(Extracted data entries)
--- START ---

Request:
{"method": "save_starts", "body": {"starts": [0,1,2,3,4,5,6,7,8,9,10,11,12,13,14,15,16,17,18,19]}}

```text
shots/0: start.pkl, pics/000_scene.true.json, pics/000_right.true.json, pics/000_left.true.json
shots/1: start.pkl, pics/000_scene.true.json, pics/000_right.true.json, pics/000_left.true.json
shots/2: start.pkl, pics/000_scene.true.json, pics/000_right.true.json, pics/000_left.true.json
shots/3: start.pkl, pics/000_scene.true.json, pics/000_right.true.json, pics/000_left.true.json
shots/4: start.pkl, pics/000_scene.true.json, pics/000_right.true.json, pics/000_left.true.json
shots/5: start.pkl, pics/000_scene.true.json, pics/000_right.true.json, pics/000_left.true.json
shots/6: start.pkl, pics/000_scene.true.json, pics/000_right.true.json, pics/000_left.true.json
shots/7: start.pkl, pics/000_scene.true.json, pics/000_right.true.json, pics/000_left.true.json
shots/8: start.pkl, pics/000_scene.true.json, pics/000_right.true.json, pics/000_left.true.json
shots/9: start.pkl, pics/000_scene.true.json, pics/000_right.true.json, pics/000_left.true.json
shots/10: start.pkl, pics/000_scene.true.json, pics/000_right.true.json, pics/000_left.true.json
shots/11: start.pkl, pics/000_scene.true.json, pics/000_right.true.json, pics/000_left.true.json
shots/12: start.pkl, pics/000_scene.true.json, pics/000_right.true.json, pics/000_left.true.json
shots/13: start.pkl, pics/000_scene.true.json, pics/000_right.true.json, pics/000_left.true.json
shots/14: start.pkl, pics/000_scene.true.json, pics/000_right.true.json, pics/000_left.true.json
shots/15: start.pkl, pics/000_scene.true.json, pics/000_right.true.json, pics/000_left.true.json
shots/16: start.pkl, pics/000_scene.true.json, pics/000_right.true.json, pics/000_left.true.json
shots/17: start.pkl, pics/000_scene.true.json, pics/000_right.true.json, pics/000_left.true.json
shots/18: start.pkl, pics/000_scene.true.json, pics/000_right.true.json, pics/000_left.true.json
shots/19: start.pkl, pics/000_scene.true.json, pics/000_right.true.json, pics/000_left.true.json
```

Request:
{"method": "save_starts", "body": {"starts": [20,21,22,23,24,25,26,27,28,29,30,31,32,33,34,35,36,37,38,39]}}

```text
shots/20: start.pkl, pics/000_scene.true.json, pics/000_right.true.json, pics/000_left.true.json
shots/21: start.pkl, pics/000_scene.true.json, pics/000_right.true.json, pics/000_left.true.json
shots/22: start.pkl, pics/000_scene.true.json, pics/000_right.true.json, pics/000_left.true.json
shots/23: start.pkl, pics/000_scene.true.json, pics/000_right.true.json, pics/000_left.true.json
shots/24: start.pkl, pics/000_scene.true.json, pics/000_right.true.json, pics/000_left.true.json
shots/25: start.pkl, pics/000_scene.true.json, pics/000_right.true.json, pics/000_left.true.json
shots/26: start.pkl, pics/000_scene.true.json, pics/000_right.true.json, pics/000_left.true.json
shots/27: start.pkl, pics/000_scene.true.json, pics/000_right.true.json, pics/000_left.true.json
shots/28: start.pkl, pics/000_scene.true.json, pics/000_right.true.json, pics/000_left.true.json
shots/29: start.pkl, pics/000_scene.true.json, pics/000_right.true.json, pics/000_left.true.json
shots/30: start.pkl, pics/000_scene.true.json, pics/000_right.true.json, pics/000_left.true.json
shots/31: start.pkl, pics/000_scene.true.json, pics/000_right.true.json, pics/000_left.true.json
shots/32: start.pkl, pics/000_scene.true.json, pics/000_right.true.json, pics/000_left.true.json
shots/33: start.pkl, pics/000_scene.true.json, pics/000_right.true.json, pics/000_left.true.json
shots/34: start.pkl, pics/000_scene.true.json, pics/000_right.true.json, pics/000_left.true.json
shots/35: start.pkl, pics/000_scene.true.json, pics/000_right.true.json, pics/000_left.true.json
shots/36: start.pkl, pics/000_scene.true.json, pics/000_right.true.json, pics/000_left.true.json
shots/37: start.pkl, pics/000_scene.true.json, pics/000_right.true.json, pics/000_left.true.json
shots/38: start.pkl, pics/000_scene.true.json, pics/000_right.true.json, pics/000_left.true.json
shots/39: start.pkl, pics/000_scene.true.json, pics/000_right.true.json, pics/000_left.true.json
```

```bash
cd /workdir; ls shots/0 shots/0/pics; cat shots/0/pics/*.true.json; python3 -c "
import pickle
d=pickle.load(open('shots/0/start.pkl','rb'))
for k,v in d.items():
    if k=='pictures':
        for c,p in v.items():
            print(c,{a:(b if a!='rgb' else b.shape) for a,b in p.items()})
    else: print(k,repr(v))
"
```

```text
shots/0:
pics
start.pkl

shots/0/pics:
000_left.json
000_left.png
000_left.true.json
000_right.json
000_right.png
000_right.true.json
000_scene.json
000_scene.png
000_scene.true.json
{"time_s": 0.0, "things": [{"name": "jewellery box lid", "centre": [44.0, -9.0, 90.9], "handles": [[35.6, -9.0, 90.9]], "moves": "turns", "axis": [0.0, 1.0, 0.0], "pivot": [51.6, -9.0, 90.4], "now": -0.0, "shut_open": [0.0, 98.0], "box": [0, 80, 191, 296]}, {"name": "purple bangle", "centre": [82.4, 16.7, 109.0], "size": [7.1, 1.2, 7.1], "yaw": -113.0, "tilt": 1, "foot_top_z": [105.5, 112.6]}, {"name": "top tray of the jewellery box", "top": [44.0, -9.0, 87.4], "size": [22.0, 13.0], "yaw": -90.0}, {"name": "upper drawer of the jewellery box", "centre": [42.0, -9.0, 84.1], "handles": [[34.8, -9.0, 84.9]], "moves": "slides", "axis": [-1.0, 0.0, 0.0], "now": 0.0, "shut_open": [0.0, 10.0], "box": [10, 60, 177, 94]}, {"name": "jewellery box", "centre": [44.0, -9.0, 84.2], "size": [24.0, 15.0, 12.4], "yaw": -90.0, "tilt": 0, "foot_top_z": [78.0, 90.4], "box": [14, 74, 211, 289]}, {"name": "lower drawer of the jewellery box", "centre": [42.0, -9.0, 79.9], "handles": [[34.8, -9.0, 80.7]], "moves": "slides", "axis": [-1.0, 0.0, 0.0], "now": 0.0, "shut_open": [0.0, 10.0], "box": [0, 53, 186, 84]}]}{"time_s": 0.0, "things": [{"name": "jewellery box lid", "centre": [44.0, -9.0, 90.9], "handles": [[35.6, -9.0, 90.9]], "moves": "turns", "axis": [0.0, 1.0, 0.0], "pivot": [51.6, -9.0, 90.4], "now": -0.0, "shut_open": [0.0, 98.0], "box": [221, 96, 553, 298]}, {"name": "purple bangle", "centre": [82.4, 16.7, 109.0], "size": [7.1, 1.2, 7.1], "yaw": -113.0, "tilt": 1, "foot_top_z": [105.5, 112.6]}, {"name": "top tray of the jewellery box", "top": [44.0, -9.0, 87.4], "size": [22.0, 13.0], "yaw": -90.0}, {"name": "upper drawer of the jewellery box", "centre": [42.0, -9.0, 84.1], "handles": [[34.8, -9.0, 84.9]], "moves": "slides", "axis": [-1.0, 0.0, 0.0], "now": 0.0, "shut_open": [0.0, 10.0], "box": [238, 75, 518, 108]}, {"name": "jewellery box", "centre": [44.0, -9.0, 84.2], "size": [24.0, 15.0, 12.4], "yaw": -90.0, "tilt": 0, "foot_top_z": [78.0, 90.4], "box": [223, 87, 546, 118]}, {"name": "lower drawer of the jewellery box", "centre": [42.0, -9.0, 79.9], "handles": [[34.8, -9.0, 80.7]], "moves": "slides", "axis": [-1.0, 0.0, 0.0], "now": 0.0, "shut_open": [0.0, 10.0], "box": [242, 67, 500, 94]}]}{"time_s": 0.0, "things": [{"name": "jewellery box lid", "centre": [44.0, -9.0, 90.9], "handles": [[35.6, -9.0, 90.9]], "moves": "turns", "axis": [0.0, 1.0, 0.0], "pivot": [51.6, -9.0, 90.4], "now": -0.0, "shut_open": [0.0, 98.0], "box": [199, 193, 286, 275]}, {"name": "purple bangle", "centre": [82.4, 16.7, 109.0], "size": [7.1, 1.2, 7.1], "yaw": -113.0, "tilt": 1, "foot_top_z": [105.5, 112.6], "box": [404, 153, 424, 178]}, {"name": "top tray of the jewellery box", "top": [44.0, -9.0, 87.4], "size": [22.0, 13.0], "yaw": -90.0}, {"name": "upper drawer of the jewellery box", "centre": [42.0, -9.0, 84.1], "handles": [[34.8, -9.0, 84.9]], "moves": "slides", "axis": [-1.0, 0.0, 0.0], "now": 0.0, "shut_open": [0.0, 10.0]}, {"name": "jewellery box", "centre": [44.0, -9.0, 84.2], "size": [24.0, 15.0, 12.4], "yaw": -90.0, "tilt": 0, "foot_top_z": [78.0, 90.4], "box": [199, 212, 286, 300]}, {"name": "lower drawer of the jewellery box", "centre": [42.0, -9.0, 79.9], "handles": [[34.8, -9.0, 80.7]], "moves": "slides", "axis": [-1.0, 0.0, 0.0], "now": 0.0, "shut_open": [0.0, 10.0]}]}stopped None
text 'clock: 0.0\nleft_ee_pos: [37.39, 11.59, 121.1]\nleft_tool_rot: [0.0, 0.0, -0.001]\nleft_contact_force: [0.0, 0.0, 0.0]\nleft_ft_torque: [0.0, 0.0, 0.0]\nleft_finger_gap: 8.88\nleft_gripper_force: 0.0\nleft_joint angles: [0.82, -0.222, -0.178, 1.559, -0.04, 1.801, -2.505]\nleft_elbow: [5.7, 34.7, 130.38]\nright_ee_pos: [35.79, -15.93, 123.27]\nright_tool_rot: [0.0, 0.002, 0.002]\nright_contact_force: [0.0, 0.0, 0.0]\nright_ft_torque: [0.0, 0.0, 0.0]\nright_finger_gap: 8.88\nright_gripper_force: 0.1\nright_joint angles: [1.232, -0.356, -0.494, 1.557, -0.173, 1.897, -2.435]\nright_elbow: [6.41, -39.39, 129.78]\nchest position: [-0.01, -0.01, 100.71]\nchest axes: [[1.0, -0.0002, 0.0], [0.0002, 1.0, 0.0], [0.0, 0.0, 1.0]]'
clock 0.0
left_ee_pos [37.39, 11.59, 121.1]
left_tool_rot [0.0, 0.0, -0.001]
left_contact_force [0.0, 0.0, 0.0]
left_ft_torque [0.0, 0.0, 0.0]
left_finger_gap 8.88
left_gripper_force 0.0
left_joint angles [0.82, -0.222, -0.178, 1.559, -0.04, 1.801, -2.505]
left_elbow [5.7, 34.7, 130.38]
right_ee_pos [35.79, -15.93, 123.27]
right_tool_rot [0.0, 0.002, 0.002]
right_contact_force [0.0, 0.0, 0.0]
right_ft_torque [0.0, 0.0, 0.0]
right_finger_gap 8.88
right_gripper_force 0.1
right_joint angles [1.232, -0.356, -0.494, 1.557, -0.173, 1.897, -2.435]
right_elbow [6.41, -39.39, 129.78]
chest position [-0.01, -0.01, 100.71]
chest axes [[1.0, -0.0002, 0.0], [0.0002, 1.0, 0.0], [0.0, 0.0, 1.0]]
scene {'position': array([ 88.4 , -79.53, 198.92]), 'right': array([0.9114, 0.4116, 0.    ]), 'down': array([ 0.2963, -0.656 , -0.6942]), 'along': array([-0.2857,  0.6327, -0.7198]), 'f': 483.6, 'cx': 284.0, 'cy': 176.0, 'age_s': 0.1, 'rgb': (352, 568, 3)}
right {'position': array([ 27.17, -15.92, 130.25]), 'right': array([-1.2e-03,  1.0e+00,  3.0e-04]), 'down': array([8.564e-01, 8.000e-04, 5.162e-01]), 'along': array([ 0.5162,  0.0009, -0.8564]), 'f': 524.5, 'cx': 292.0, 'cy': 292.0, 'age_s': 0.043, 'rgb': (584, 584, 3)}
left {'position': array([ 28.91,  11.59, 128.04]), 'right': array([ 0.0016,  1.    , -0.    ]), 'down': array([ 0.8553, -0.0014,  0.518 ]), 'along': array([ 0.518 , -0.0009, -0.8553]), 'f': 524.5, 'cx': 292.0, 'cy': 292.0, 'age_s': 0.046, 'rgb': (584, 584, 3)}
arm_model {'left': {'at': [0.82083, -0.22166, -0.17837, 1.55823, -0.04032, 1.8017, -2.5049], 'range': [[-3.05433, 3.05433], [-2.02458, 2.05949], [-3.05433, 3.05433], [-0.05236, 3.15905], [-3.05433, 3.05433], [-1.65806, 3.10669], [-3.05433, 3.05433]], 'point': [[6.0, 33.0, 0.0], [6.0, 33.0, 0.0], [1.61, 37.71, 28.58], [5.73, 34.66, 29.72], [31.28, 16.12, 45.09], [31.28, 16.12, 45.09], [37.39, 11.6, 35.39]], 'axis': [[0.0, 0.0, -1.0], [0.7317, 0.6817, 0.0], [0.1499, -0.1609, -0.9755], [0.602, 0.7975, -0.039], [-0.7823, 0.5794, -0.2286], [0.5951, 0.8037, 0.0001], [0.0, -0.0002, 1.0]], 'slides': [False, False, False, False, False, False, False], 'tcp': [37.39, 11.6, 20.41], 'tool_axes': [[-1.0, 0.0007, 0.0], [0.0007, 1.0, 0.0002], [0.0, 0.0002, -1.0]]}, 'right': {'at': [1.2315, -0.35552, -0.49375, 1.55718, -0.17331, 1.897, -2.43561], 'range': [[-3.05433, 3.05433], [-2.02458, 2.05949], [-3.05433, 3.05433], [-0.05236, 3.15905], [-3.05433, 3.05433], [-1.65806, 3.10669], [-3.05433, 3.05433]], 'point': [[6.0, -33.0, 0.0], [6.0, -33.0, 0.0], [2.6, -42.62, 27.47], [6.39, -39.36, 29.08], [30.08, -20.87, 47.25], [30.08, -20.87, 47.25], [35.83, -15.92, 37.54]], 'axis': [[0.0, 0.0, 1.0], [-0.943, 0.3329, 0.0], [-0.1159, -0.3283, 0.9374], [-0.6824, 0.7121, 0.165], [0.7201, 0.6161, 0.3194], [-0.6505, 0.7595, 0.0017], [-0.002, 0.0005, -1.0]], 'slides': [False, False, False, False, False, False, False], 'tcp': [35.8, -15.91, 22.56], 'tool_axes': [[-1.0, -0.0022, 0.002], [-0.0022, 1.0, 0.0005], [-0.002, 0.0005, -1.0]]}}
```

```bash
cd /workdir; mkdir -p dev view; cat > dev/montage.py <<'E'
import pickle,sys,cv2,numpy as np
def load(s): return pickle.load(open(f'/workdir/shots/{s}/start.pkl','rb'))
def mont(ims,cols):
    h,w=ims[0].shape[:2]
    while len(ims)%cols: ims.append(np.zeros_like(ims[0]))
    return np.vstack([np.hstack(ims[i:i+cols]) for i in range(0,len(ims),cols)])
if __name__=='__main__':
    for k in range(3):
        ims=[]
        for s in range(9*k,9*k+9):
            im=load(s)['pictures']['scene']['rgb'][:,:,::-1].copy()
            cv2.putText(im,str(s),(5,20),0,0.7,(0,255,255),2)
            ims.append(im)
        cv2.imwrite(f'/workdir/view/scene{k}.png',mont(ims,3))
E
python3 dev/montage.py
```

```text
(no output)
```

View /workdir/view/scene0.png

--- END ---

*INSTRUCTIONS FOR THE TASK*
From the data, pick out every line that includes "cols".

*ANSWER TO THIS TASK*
def mont(ims,cols):
    while len(ims)%cols: ims.append(np.zeros_like(ims[0]))
    return np.vstack([np.hstack(ims[i:i+cols]) for i in range(0,len(ims),cols)])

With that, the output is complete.